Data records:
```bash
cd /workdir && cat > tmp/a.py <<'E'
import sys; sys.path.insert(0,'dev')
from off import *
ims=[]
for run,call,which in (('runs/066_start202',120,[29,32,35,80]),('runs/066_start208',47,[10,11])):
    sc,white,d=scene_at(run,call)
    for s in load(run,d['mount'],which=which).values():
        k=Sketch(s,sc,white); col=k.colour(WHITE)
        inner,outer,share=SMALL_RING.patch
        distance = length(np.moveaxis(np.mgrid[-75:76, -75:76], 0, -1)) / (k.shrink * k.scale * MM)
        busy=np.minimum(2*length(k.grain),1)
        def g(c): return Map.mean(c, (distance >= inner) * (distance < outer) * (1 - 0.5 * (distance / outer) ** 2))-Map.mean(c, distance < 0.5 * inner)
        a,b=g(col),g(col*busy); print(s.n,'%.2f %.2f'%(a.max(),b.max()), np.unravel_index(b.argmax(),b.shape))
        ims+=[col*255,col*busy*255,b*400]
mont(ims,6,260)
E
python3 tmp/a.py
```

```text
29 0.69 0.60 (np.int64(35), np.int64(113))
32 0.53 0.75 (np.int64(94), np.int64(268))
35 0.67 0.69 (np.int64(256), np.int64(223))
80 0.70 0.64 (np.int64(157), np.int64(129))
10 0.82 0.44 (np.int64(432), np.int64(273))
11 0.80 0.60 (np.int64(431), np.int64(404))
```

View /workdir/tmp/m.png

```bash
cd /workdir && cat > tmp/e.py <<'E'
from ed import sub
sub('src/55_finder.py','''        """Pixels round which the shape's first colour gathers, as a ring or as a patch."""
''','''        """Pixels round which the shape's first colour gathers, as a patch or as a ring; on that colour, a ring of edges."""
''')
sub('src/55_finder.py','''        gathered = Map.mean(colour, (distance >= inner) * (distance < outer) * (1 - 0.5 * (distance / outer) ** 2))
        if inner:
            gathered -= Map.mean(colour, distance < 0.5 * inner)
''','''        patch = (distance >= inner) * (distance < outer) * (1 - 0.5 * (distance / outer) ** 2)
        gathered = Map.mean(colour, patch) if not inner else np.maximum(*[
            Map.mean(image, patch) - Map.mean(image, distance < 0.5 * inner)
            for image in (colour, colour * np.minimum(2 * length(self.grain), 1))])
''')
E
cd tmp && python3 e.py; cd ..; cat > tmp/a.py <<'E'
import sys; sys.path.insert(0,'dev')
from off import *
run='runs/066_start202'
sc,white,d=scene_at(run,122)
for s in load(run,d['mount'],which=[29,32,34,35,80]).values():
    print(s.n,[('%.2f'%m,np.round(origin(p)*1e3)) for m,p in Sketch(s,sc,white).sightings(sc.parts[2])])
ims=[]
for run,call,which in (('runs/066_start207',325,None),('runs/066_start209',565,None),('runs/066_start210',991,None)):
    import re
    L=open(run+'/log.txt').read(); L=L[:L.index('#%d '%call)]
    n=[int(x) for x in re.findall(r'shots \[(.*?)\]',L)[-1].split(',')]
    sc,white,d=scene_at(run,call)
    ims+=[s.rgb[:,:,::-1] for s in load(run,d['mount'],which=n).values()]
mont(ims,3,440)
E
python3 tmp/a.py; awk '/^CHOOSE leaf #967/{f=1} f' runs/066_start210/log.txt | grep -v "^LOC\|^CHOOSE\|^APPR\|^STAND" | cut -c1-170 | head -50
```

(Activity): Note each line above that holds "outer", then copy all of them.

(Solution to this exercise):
        inner,outer,share=SMALL_RING.patch
        def g(c): return Map.mean(c, (distance >= inner) * (distance < outer) * (1 - 0.5 * (distance / outer) ** 2))-Map.mean(c, distance < 0.5 * inner)
sub('src/55_finder.py','''        gathered = Map.mean(colour, (distance >= inner) * (distance < outer) * (1 - 0.5 * (distance / outer) ** 2))
''','''        patch = (distance >= inner) * (distance < outer) * (1 - 0.5 * (distance / outer) ** 2)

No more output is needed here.